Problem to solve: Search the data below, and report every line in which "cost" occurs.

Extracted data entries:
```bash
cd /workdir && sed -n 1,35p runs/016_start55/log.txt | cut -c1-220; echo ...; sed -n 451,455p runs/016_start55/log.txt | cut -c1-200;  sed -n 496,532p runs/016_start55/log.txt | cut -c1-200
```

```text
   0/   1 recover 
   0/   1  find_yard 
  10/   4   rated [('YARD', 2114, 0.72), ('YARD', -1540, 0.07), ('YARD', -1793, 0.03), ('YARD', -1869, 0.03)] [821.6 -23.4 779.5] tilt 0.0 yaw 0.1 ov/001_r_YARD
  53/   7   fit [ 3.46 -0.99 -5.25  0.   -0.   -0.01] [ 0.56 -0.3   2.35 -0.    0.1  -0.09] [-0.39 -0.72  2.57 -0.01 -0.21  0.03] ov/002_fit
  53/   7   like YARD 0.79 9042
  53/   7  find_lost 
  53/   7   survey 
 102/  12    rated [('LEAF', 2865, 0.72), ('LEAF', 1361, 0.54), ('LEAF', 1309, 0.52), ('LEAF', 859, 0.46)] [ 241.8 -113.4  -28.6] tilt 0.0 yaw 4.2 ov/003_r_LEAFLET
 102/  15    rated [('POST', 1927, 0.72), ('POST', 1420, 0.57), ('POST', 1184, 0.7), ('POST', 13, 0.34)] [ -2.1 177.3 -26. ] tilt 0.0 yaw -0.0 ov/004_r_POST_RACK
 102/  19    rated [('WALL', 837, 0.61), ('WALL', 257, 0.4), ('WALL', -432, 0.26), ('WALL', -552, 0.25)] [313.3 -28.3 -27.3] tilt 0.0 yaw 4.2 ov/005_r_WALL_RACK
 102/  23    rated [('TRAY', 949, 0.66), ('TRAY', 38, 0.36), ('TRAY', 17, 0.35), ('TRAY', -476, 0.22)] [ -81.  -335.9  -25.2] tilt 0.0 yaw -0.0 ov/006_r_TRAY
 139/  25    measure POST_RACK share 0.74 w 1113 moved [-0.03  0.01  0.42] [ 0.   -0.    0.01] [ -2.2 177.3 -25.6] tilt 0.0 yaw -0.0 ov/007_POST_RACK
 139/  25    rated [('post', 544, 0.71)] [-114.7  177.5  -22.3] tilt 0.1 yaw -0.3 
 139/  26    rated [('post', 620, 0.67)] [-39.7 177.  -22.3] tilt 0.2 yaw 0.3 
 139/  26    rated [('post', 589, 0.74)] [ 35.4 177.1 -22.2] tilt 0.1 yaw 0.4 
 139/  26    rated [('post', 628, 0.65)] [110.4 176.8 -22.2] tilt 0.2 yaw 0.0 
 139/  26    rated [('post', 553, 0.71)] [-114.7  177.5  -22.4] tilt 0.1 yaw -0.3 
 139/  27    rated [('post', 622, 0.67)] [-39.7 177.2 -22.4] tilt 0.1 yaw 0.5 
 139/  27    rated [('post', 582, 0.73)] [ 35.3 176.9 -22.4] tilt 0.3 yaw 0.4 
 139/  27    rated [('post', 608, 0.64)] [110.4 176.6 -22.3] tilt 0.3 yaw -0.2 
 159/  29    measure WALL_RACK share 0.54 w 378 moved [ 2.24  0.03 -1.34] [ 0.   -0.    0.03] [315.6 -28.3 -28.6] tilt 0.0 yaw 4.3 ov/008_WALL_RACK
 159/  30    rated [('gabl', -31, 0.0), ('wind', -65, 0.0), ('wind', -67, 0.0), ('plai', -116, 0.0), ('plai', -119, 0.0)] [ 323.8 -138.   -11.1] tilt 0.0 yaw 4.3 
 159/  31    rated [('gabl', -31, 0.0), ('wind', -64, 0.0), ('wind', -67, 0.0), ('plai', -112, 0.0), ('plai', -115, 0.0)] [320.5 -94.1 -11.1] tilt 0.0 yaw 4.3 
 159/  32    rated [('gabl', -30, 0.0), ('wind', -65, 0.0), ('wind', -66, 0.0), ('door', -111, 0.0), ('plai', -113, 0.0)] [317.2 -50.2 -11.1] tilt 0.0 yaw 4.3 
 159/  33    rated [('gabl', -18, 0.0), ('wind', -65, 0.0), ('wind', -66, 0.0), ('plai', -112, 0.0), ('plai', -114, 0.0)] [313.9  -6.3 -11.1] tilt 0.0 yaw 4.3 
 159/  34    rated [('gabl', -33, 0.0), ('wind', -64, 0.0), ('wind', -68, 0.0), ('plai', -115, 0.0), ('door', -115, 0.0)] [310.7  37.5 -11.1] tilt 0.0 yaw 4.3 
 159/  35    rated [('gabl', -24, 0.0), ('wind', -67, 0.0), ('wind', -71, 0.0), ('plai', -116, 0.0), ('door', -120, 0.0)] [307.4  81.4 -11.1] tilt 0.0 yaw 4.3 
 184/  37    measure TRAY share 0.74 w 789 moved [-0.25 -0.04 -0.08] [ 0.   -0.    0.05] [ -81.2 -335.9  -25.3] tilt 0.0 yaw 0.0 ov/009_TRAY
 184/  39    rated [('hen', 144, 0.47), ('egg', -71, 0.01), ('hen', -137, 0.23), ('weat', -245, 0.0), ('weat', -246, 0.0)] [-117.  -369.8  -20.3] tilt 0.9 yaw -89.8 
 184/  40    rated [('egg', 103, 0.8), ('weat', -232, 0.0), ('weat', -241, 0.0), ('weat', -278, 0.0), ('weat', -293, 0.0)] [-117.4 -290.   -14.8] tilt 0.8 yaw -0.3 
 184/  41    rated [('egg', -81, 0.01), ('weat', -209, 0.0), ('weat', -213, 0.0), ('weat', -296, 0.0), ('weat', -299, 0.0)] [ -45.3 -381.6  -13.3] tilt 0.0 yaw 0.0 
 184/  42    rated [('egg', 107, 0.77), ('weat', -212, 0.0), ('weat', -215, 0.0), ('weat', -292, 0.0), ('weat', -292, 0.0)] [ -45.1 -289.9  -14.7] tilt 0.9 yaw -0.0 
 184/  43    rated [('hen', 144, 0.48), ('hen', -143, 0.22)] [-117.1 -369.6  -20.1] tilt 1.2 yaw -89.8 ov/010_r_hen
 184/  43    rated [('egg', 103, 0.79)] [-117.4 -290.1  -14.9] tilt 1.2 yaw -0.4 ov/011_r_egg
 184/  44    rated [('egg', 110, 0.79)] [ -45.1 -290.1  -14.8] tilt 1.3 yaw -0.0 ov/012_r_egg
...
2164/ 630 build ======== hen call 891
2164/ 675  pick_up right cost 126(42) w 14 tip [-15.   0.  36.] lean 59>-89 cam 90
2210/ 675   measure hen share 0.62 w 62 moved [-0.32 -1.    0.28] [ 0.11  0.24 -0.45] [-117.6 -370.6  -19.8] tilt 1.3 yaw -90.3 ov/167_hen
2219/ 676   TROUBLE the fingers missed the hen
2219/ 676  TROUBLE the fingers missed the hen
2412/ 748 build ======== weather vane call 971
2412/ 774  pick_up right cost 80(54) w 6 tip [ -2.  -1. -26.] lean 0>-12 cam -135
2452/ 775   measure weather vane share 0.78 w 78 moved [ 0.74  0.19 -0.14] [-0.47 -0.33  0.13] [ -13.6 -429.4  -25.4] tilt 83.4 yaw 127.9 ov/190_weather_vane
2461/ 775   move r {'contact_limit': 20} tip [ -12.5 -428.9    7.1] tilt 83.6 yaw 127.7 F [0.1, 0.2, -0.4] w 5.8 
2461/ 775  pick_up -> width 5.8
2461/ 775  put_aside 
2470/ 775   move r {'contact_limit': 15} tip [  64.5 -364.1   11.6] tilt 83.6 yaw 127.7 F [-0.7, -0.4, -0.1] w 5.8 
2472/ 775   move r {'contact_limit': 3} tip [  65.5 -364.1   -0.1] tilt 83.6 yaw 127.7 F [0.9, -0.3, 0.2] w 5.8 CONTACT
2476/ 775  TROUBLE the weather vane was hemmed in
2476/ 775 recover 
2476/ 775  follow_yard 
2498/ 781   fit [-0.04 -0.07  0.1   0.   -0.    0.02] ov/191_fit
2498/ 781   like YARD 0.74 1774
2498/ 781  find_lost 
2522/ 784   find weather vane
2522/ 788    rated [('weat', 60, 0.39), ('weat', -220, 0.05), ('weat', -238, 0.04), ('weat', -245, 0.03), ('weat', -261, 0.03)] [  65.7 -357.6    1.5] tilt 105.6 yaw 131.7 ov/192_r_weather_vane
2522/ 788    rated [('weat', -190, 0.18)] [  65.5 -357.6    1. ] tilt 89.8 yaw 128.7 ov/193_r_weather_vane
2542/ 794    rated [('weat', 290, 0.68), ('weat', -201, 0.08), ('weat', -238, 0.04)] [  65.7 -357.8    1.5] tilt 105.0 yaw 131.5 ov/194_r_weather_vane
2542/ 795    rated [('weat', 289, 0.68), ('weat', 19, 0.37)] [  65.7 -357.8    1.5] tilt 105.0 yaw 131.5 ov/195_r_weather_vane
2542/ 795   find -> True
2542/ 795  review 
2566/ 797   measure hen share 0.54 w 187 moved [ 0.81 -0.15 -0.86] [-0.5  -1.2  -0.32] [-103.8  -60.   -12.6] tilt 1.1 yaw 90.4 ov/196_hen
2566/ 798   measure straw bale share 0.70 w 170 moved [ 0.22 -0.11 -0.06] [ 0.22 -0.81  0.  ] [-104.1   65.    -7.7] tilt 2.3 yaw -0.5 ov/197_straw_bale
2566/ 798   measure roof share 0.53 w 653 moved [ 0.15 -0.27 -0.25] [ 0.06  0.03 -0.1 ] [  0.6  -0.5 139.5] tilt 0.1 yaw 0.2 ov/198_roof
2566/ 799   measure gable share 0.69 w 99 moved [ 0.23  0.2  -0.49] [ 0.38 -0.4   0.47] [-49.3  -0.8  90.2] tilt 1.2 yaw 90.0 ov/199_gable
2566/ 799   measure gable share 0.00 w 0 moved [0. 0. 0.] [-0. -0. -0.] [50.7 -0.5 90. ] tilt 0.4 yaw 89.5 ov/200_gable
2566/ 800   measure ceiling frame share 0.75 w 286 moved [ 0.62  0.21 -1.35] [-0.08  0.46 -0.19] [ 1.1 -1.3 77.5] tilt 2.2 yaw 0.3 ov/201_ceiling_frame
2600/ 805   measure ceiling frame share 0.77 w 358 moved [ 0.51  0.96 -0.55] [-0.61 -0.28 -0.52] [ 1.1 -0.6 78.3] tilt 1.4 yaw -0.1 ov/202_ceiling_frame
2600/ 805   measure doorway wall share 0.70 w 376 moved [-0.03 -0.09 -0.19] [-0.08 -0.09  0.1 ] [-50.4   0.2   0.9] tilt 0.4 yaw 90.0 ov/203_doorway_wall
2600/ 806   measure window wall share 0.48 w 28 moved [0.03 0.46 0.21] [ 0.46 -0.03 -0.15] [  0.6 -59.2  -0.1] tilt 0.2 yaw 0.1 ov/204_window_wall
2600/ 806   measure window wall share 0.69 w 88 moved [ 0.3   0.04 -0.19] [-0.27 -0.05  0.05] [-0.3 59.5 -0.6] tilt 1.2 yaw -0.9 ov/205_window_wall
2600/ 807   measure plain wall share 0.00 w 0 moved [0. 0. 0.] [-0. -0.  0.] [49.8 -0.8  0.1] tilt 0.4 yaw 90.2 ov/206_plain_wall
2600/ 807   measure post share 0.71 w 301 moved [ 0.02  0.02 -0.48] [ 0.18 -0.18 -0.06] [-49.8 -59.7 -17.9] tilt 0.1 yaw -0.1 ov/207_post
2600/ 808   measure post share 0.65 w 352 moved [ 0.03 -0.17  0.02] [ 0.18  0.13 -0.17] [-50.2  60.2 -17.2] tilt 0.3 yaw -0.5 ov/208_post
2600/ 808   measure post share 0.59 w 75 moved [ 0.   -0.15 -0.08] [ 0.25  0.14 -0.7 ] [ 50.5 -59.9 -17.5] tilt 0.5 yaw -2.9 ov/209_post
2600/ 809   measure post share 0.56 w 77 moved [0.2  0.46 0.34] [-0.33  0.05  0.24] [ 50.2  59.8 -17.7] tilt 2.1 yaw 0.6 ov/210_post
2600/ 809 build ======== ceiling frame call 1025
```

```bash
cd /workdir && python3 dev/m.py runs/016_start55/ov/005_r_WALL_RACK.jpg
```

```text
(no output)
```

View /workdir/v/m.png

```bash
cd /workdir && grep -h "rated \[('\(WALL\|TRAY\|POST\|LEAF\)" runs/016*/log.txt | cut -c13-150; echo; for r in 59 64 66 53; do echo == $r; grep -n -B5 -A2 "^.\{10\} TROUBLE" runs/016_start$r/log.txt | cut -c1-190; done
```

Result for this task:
2164/ 675  pick_up right cost 126(42) w 14 tip [-15.   0.  36.] lean 59>-89 cam 90
2412/ 774  pick_up right cost 80(54) w 6 tip [ -2.  -1. -26.] lean 0>-12 cam -135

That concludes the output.